Hurricane Michael is expected to make landfall along the Florida Panhandle Gulf Coast on Wednesday.
According to the Weather Channel, Michael has strengthened to a Category 2 and is expected to strengthen further to a Category 3 before making landfall. The storm is expected to cause significant damage including felled trees, structural damage, power outages and flooding.
The Weather Channel reports that Michael will also likely bring heavy rain and strong winds to other parts of the southeastern United States after it moves inland.
Currently Michael is about 395 miles south of Panama City, Florida, and is moving north-northwest.
Hurricane warnings have been is issued for the Florida Gulf coast from the Alabama-Florida border to the Suwanee River and to southwestern Georgia. Other areas such as Charleston, South Carolina and Savannah, Georgia are preparing for tropical storm conditions.

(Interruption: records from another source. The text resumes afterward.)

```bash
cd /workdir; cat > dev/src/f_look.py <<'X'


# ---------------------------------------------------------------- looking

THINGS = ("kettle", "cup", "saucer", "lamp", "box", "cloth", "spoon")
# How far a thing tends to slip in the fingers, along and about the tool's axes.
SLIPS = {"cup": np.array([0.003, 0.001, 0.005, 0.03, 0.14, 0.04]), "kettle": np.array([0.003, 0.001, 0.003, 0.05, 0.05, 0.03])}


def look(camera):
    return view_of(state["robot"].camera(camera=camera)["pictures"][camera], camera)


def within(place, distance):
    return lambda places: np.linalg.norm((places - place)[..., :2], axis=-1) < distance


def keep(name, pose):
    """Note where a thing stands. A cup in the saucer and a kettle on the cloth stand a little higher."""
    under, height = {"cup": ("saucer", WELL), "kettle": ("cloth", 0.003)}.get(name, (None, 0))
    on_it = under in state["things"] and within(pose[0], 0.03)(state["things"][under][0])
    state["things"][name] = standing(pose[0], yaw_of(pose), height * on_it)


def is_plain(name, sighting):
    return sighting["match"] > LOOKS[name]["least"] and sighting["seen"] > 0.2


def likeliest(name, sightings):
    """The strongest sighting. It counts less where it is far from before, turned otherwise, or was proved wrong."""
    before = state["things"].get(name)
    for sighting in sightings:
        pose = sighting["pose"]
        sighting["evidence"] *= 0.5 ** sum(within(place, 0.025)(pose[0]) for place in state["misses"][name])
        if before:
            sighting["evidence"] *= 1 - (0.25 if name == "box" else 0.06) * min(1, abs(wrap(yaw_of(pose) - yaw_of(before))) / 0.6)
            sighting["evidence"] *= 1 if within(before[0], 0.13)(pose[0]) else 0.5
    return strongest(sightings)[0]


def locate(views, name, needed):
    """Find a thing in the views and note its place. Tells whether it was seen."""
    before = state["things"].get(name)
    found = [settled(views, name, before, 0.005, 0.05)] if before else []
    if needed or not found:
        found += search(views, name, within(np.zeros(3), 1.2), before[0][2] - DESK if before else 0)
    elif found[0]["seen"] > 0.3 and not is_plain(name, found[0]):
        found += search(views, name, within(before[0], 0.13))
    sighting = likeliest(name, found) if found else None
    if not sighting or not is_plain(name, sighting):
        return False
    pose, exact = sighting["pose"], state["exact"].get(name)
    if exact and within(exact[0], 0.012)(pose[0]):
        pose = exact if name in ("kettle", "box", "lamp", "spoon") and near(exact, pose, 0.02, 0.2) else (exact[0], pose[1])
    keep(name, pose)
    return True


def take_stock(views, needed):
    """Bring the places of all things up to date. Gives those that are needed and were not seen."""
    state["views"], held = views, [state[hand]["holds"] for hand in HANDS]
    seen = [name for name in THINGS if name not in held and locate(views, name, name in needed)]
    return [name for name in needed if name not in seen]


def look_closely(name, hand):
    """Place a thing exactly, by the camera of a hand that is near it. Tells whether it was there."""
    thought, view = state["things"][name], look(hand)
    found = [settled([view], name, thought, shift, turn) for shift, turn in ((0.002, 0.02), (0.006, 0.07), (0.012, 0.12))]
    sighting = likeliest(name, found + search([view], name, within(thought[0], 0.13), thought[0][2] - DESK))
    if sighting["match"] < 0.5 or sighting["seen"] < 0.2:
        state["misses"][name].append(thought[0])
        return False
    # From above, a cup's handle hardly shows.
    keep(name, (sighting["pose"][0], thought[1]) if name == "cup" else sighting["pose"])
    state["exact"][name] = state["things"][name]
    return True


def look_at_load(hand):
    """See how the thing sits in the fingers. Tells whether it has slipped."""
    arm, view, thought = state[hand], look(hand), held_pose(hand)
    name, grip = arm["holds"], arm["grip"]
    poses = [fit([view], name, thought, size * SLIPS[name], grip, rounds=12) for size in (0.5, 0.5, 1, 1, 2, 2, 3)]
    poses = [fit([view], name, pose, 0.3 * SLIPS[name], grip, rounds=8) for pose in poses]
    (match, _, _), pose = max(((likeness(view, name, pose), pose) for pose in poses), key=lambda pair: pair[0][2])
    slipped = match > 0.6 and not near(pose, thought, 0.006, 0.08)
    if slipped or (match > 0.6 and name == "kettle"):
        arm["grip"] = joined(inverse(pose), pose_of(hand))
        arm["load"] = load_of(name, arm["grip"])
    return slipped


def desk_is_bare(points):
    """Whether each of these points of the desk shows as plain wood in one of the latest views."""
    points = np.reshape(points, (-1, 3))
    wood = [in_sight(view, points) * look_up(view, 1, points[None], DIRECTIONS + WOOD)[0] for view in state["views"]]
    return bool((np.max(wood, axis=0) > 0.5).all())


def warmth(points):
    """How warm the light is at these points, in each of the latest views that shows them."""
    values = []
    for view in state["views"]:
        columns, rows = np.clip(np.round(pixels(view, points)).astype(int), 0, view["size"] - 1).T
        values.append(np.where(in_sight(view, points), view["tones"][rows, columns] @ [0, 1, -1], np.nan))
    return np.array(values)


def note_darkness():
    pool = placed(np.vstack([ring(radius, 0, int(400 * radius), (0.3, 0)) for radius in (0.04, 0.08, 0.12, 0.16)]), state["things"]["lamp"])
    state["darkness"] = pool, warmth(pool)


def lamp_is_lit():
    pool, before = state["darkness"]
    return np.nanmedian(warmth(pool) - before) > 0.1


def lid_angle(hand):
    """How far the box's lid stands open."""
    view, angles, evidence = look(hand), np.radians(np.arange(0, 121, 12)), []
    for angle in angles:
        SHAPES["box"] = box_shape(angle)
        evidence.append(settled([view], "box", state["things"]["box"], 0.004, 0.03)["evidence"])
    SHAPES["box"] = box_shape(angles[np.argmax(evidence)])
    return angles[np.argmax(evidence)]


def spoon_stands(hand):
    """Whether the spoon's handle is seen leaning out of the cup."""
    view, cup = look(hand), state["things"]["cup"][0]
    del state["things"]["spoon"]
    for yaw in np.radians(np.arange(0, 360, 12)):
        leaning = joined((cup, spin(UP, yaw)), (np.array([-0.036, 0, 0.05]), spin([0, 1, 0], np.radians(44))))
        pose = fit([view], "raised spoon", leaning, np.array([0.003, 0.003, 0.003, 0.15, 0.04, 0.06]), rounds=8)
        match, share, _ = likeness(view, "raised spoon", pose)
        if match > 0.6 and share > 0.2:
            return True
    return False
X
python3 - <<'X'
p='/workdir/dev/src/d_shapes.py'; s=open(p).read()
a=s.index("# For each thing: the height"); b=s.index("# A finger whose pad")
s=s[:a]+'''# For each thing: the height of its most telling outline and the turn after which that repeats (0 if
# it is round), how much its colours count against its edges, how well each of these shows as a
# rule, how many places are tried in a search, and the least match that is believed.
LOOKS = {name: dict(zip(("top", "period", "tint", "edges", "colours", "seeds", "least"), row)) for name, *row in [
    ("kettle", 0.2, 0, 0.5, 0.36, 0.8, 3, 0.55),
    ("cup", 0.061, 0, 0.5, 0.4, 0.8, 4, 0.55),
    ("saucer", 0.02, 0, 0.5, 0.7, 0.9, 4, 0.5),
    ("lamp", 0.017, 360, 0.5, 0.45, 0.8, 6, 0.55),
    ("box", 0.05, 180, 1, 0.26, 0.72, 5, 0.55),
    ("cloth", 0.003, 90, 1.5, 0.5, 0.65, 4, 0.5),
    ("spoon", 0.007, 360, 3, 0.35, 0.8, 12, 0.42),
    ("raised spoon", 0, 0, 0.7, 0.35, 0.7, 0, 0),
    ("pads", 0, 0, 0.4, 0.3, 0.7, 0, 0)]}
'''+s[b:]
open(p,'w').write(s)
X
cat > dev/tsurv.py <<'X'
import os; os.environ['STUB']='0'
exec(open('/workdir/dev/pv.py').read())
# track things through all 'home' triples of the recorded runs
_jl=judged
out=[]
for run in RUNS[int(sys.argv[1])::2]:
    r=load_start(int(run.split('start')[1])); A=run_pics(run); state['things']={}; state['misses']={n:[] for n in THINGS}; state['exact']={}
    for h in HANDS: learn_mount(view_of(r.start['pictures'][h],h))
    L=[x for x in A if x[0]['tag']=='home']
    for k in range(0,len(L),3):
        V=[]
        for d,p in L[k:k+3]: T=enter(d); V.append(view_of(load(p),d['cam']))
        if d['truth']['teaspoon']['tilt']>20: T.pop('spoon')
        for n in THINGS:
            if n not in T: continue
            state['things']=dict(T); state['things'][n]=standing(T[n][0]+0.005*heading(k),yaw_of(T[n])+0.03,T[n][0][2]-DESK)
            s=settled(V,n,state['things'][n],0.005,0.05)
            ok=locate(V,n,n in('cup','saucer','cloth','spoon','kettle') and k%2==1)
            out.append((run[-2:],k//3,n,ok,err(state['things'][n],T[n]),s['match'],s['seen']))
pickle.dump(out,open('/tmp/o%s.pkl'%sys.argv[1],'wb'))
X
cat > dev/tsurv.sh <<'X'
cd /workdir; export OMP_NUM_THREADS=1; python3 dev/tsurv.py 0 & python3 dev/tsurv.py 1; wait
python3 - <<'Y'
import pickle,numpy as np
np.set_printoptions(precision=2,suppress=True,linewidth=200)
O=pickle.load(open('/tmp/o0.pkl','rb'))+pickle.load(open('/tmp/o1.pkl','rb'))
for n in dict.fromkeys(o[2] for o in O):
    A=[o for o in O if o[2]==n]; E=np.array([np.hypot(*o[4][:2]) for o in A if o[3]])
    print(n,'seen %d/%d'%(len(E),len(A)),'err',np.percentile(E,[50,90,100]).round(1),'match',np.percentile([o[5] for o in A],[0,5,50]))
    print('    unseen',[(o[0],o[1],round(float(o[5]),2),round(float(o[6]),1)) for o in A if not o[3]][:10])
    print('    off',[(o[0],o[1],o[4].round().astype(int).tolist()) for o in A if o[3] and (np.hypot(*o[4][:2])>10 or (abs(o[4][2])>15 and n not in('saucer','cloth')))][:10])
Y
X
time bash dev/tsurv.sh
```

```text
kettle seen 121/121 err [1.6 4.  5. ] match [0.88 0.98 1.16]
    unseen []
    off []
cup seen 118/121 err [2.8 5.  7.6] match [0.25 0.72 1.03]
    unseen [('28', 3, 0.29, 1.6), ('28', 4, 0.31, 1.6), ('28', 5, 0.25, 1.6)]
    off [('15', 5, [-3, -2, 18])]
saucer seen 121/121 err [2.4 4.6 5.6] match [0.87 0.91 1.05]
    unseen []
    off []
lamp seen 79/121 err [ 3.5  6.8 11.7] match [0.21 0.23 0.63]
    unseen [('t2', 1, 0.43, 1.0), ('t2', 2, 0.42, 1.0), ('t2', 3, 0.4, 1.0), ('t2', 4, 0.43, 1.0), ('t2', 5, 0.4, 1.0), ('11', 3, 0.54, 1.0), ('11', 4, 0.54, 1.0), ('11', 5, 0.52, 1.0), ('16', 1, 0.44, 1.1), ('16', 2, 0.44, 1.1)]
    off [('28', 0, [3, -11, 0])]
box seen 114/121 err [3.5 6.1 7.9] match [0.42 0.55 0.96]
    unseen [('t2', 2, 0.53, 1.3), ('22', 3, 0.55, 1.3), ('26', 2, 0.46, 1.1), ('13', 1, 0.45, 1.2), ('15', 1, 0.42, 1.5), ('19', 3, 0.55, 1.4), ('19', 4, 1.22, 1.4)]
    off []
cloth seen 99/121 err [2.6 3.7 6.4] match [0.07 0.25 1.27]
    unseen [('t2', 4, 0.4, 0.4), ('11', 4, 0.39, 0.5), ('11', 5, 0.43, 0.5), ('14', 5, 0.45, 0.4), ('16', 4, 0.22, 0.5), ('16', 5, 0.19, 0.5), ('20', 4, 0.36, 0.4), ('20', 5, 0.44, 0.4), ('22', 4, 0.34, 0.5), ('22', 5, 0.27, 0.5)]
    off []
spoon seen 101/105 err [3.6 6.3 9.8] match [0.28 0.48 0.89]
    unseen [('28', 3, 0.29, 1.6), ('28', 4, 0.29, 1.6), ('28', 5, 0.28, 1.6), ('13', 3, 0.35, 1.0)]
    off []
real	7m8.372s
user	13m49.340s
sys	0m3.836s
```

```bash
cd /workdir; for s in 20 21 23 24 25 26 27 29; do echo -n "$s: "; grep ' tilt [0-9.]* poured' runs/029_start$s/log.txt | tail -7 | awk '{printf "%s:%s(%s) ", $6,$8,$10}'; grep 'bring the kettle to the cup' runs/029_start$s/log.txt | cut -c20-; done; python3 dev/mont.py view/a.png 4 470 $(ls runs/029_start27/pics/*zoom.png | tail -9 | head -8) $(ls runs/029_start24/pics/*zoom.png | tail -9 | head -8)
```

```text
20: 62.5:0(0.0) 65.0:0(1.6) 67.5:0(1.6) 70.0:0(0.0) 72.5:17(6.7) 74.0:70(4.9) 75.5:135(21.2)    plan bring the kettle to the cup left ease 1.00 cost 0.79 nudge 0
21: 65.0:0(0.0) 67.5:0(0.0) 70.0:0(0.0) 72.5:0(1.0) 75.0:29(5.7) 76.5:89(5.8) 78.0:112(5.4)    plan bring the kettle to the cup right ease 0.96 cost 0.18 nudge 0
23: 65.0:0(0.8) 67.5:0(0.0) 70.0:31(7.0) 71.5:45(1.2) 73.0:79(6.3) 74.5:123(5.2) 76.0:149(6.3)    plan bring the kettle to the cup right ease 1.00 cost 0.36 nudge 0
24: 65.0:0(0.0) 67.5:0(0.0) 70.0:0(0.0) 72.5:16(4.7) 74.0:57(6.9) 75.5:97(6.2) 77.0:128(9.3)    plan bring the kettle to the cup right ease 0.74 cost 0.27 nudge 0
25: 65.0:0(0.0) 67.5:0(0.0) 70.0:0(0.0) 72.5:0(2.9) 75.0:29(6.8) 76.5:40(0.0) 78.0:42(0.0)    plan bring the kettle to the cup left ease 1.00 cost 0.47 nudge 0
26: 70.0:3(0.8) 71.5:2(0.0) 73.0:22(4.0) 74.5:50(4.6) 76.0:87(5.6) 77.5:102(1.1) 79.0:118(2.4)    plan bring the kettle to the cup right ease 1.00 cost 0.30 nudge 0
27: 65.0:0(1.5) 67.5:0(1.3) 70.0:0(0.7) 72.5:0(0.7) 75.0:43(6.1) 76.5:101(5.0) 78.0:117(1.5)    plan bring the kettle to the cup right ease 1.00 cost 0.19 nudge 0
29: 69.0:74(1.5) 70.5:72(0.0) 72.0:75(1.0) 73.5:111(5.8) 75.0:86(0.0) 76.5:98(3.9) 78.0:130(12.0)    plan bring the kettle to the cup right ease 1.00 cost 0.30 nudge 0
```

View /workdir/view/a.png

Storm surge watches have also been issued for areas near the Anclote River in Florida, to Anna Maria Island, Florida. This includes Tampa Bay, and is from the Alabama/Florida border to the Okaloosa/Walton County line in Florida.
The National Hurricane Center says water levels on the Florida Gulf coast could reach up to 12 feet in some areas if the surge arrives during high tide. Indian Pass to Cedar Key is predicted to have the greatest storm surge at eight to 12 feet. Cedar Key to Crystal River and Okaloosa/Walton County line to Indian Pass follow closely behind with storm surges of six to eight and six to nine feet. Other areas, including Crystal River to Anclote River, Anclote River to Anna Maria Island, including Tampa Bay and Navarre to Okaloosa/Walton County line have significantly smaller amounts of water predicted, ranging from two to six feet in some areas.
According to CNN, both the American and European models are in agreement on the storm’s trajectory, predicting that when the storm makes landfall it could have sustained winds over 120 mph.
At this time government officials have declared states of emergency in Florida, Georgia and Alabama.